How Good Marketers Grow

The Big Question

Many companies are increasingly finding that their existing product-driven businesses have difficulty growing and differentiating themselves from the competition. In addition, the quest to find new markets and new products to expand the company’s portfolio is becoming more complex, because of rates of innovation, speed of competitive follow, and confusion in incorporating newness and change into the existing, established organization.

Which of the following is most important on which to focus resources to better serve existing customers and to find new customers and markets?

  1. Identifying and generating improvements to existing products
  2. Developing new products and offerings
  3. Reevaluating and accelerating their positioning and communications to selected markets
  4. Defining and commissioning new channels to reach the existing and redefined markets
  5. Reassessing and honing pricing strategy to capture real value added

The Good Marketer

The answer is all of the above. A good marketer recognizes that these are not independent efforts. Any work done on one requires work on all the others.
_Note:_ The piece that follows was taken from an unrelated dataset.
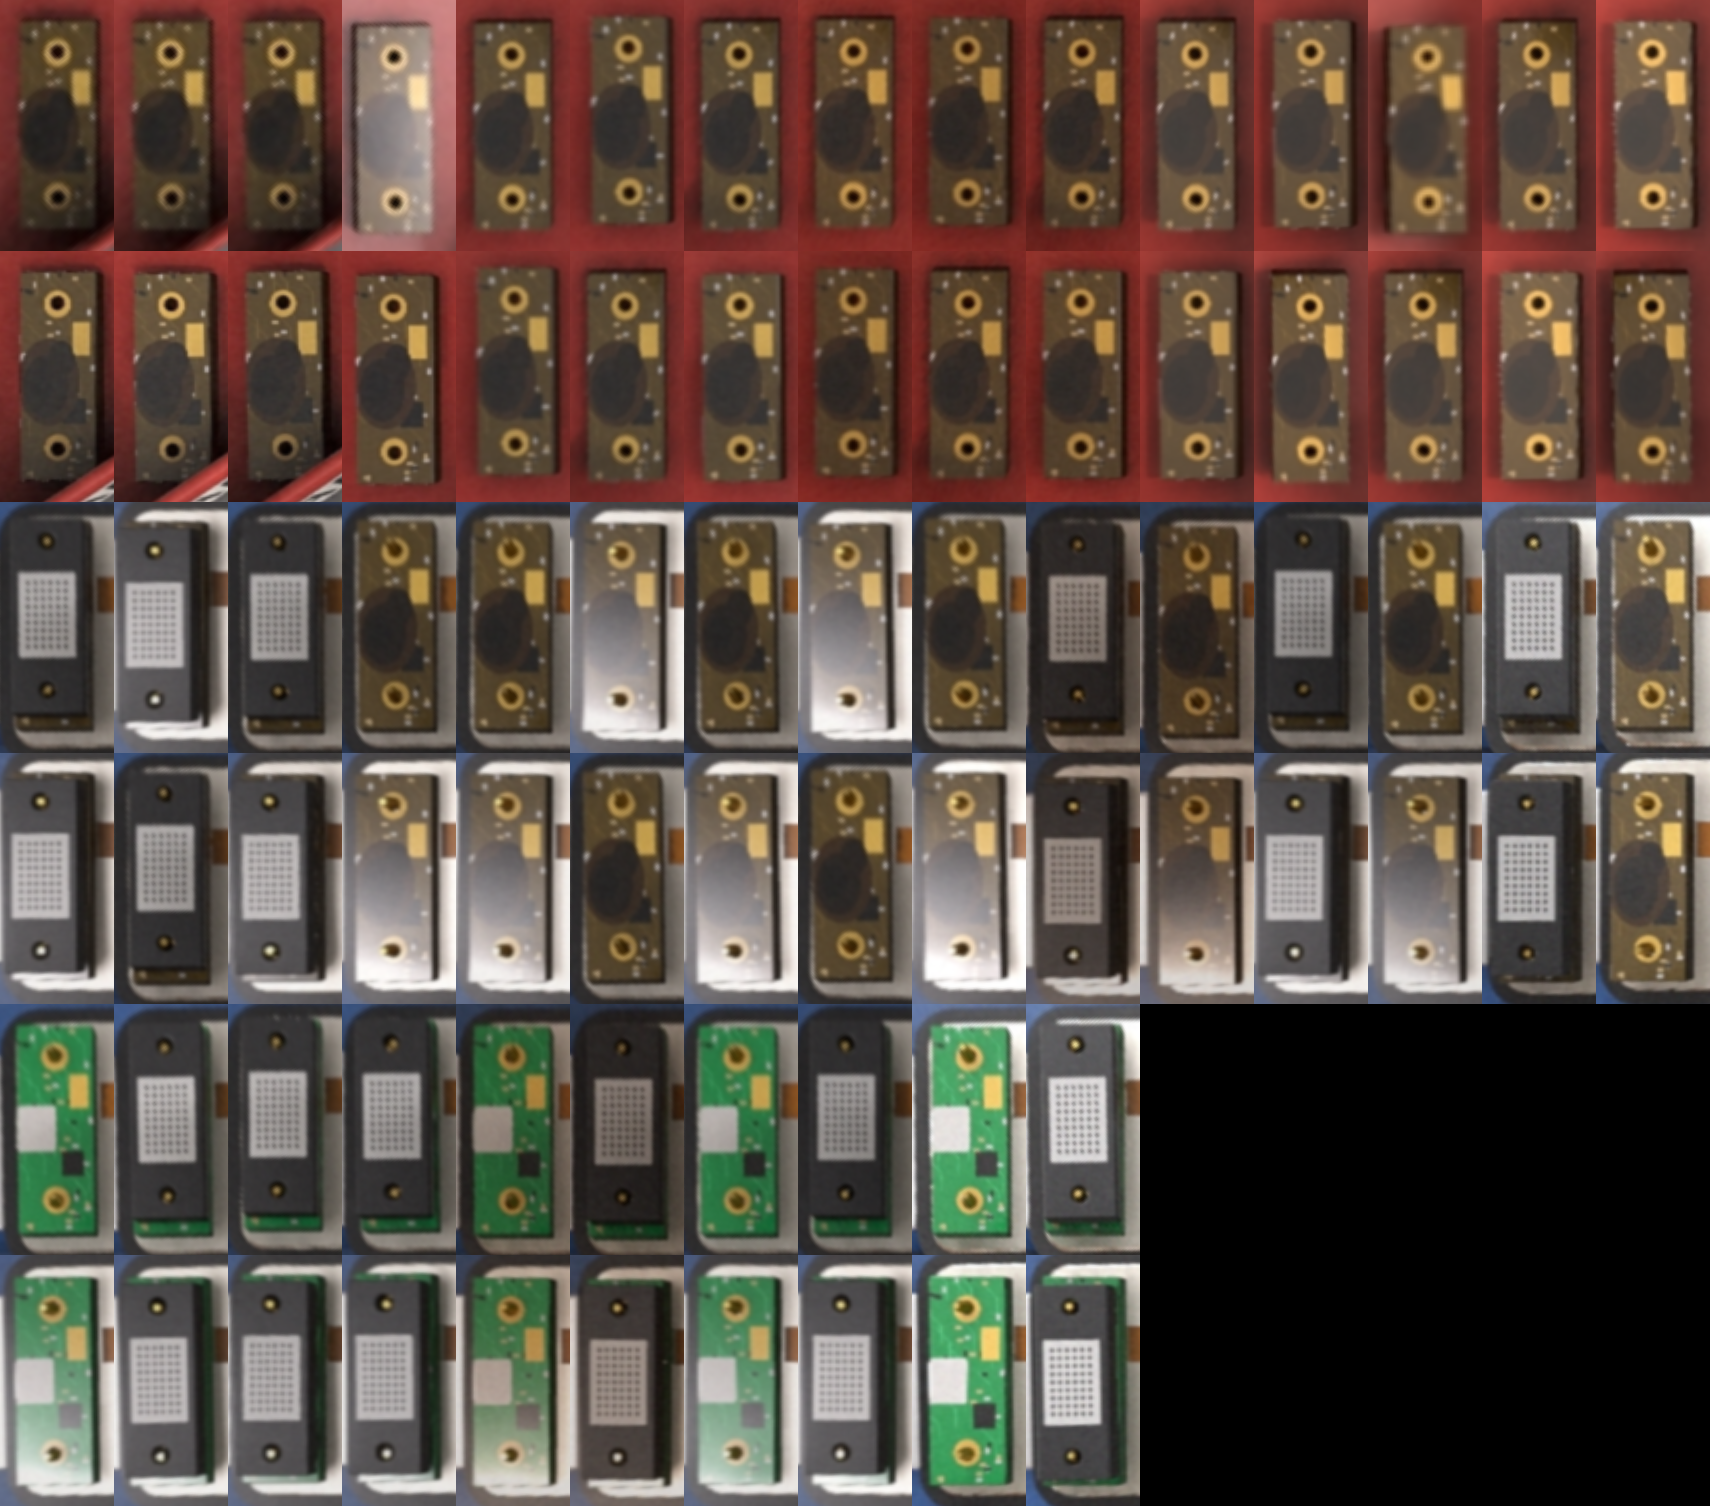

Focus intensity may be in one or two marketing arenas, but all arenas must be assessed if success is to be achieved.

Improving existing products is most likely going to move the needle a small amount. New products take time to cause change in any existing market, and a new market is often difficult to penetrate. Channel modifications can create more confusion than expected. And the worst sin of all is to increase prices without increasing value.

Good marketers do not incrementalize. They understand the interdependence of all these actions. They especially do not commit the most grievous sin of simply raising prices because their bosses see that as the easiest, fastest profit remedy. They begin with an intense assessment of the existing and potential markets.

The Key is Market Analytics

A market analytics study incorporates a comprehensive assessment and analysis of the critical components of your business interaction with a defined market. Obviously, the design depends on the nature of your market and the competitive environment. However, for most business-to-business markets, the study should be able to answer most or even all of these questions:

  • How important are our product attributes to the market, and how do the major competitors (including ourselves) perform against those attributes?
  • What benefits (outcomes) do the specifying customers in the market want to achieve? How do they perceive their primary suppliers performing relative to those outcomes?
  • How can we distinguish between what customers say is important and how they actually behave?
  • How do these attributes and outcomes vary by different segments of the market, or what segments are derived from different responses to attribute and outcome importance?
  • How will price changes impact competitive share, and how does that differ among the defined segments based on attribute and outcome importance?
  • What is the right balance of price and share that maximizes our profits?
  • How would customers value a new product concept we are considering bringing to the market? What would they be willing to pay for the concept?
  • How would customers value new offering features we may bring to the market? How does that value differ among different customers?
  • What new features would provide us with a “blue ocean” of opportunity?
  • How do customers perceive our brand versus competitive brands?
  • What are the underlying structural components and attitudes of the market that define where we need to focus for future growth?
The answers to these questions enable businesses to answer the big question: “What is most important to focus resources on to better serve our existing customers and to find new customers and markets?”